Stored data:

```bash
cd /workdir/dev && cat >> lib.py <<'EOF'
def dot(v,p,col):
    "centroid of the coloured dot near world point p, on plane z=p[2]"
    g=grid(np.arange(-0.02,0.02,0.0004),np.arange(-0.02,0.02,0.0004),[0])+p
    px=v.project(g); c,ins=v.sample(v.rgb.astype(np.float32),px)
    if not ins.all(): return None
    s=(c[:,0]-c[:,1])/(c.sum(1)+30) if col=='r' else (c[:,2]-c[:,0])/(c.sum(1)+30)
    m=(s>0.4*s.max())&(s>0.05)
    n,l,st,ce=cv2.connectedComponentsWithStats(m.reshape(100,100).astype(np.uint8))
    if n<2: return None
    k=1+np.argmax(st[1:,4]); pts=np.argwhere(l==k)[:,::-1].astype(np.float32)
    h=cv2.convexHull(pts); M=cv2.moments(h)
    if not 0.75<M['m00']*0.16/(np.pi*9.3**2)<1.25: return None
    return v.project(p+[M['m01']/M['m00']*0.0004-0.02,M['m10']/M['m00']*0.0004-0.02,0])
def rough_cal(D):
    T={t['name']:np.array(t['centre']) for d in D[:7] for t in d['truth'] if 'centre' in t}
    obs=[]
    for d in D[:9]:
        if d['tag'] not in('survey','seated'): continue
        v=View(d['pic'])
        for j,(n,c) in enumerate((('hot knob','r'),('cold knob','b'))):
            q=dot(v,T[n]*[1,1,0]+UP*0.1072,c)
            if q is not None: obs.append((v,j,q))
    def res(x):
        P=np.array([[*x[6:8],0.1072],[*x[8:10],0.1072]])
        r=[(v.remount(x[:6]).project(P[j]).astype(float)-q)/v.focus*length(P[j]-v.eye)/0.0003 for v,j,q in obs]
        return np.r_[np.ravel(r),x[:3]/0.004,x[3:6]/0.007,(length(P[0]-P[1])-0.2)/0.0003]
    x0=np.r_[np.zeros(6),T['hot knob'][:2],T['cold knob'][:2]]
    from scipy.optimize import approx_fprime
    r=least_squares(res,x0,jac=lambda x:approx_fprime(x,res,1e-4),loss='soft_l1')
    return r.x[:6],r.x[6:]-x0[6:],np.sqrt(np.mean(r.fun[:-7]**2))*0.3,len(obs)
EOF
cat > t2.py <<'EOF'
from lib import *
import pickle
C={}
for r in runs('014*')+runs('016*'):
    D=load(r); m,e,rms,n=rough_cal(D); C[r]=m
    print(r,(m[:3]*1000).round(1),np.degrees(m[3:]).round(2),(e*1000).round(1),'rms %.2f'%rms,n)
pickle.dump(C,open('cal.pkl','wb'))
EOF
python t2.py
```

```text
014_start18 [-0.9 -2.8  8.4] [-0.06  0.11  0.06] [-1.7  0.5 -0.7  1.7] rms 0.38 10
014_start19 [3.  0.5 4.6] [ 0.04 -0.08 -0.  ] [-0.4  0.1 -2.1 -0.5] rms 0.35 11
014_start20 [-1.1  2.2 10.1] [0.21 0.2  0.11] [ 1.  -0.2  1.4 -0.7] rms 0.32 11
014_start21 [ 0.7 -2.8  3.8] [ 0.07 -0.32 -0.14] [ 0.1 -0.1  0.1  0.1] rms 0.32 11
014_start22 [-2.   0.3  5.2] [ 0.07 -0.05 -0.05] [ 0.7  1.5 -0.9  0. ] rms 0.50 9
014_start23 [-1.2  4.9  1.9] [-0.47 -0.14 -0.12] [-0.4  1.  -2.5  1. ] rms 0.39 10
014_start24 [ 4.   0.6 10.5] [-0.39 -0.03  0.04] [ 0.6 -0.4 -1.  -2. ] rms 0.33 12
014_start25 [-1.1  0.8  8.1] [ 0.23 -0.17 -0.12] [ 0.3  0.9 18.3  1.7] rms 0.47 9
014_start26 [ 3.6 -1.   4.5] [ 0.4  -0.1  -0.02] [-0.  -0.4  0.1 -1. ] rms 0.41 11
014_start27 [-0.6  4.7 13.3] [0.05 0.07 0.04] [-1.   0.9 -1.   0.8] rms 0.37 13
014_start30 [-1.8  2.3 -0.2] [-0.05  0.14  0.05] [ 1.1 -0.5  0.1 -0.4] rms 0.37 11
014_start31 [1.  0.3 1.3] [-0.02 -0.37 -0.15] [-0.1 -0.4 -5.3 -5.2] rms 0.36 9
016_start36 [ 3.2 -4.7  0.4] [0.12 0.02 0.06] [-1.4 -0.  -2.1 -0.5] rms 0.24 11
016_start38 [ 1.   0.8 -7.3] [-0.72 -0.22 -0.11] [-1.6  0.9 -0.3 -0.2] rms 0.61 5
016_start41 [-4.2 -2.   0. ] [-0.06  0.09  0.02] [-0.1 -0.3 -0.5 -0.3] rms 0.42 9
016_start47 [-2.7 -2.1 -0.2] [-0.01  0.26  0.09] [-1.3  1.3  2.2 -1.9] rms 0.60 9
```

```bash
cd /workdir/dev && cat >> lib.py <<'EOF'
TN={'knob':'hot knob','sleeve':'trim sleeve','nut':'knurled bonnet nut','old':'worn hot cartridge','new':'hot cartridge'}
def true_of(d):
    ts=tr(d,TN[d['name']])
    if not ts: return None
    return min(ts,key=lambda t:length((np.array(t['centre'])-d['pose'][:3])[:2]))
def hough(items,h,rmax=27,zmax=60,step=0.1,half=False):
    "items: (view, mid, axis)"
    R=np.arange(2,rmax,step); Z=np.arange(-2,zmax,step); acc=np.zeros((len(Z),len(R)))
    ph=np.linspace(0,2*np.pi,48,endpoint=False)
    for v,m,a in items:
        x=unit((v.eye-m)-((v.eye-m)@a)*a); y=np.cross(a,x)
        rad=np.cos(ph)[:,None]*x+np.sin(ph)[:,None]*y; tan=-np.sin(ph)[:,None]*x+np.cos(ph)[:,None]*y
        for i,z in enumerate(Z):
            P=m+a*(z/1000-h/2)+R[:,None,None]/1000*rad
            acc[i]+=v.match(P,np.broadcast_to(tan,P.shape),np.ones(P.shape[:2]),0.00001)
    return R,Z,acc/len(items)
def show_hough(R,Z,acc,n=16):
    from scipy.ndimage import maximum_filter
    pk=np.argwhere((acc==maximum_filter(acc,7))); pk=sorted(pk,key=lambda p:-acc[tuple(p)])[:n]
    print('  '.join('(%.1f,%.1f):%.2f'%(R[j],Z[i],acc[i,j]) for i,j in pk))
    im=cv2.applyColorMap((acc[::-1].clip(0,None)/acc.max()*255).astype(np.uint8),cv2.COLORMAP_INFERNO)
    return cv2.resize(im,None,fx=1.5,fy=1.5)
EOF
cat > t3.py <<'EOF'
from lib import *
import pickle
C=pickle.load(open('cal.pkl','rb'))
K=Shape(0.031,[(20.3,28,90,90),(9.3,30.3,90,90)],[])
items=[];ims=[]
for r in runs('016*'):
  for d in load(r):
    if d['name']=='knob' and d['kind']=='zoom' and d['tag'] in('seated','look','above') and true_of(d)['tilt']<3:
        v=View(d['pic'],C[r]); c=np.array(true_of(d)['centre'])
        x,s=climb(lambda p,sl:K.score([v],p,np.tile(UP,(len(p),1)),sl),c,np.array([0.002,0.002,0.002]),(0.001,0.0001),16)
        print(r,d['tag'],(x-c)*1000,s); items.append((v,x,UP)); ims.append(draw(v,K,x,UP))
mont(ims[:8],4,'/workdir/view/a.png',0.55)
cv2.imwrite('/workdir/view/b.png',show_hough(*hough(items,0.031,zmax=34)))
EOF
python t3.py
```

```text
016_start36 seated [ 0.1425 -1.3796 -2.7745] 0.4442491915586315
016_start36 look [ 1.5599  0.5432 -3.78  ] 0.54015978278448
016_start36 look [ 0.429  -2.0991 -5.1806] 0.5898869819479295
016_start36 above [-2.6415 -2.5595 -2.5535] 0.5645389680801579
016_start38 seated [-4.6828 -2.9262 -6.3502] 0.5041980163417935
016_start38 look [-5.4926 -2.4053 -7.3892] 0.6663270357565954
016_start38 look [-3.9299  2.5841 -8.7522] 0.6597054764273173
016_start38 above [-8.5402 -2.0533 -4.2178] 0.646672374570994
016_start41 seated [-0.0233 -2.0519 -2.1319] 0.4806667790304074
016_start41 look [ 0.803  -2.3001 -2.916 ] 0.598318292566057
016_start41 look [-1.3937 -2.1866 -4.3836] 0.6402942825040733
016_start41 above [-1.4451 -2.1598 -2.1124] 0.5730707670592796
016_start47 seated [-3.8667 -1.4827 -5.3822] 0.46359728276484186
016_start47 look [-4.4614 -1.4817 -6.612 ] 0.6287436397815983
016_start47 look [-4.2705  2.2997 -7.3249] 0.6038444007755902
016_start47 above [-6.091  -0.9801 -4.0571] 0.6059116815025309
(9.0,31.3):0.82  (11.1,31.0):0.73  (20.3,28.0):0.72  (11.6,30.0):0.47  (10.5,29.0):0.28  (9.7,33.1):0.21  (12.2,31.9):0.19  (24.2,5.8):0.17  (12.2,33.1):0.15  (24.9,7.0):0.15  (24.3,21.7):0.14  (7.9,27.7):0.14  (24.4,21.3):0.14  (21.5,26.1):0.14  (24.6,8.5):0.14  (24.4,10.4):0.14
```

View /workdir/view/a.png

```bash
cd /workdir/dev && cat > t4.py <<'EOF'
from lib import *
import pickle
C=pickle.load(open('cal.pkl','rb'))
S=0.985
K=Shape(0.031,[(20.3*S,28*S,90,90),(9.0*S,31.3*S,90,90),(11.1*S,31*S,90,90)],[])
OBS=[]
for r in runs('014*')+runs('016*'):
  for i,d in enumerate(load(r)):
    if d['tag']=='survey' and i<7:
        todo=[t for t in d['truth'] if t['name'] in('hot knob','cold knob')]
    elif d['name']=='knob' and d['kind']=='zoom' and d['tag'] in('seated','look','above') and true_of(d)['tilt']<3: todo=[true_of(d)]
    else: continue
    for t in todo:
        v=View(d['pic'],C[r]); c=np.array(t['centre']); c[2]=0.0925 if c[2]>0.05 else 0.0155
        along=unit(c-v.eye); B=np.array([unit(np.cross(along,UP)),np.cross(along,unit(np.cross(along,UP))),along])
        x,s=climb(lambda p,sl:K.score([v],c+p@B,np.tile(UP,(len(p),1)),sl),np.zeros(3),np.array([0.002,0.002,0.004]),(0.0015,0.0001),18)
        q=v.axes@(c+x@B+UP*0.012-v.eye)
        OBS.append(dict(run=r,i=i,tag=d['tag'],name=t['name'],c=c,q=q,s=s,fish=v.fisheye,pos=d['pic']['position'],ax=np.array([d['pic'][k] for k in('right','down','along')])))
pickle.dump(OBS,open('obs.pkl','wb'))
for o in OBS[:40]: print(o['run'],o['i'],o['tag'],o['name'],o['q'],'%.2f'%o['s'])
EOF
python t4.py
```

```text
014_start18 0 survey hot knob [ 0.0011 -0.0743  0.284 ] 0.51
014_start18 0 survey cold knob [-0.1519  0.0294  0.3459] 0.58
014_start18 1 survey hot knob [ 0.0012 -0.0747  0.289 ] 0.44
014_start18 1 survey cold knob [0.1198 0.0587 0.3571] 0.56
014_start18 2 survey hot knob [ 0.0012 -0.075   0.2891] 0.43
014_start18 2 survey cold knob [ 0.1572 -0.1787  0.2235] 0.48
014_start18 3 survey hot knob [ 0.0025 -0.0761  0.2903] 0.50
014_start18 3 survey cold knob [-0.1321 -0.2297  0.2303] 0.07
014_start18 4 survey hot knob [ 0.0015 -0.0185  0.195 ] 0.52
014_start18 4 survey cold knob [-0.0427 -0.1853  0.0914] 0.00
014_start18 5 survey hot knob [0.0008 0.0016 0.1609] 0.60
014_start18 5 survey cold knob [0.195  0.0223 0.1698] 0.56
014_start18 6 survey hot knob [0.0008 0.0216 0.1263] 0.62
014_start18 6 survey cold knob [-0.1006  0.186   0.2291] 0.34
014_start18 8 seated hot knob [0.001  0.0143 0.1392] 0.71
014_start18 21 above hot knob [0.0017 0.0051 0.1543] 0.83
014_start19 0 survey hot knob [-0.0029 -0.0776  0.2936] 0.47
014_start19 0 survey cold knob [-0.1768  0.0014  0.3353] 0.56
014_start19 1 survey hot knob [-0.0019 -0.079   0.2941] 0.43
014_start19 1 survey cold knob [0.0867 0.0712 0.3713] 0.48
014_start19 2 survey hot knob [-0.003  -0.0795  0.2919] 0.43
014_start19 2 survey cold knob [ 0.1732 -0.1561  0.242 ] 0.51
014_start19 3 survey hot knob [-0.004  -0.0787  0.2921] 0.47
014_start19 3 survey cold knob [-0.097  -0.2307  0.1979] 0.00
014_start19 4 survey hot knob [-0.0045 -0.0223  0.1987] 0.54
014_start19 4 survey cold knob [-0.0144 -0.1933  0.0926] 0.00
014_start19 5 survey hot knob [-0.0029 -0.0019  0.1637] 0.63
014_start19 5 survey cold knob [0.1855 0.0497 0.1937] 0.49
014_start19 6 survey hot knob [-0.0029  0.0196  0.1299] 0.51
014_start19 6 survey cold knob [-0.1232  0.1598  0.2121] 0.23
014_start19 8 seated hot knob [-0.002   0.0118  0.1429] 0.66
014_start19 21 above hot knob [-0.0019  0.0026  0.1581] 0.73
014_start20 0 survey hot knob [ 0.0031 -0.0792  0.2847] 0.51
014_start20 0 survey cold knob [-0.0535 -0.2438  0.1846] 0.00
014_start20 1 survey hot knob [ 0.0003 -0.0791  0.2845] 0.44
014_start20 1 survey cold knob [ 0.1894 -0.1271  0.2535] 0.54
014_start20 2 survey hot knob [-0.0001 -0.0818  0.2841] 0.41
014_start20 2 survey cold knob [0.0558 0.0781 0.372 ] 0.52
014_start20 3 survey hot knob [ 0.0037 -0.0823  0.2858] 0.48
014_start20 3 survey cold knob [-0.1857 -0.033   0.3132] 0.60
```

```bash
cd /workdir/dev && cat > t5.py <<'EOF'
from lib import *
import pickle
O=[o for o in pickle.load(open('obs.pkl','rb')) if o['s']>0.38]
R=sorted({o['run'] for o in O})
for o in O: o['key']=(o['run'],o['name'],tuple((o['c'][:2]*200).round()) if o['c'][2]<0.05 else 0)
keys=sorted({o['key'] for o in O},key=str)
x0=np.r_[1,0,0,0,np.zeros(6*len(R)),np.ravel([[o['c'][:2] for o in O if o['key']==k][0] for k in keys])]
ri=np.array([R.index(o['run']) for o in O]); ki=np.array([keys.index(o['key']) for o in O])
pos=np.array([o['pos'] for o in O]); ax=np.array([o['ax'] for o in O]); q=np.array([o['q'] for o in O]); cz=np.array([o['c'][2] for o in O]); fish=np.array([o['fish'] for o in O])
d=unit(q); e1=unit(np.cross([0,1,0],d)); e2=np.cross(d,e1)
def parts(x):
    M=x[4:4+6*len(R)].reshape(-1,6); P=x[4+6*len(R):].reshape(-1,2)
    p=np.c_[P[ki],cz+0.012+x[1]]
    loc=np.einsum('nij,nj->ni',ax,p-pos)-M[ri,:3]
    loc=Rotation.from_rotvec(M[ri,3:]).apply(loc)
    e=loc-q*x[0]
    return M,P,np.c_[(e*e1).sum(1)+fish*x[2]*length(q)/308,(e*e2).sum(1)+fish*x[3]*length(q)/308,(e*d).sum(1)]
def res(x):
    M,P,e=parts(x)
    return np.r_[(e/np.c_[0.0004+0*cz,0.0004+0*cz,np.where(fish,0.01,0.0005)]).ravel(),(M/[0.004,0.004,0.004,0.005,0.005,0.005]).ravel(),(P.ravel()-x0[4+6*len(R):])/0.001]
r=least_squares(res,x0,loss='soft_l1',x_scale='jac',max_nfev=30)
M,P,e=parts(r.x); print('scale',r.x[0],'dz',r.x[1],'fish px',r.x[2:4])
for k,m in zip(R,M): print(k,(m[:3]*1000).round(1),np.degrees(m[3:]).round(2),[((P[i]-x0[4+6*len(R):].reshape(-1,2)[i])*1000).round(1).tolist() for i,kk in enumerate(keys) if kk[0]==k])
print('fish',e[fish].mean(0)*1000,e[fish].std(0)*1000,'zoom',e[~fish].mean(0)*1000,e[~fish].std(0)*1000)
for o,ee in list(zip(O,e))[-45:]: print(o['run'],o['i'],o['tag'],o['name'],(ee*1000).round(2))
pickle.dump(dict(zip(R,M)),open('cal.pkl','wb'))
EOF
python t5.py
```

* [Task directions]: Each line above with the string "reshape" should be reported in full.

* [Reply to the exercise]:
    n,l,st,ce=cv2.connectedComponentsWithStats(m.reshape(100,100).astype(np.uint8))
    M=x[4:4+6*len(R)].reshape(-1,6); P=x[4+6*len(R):].reshape(-1,2)
for k,m in zip(R,M): print(k,(m[:3]*1000).round(1),np.degrees(m[3:]).round(2),[((P[i]-x0[4+6*len(R):].reshape(-1,2)[i])*1000).round(1).tolist() for i,kk in enumerate(keys) if kk[0]==k])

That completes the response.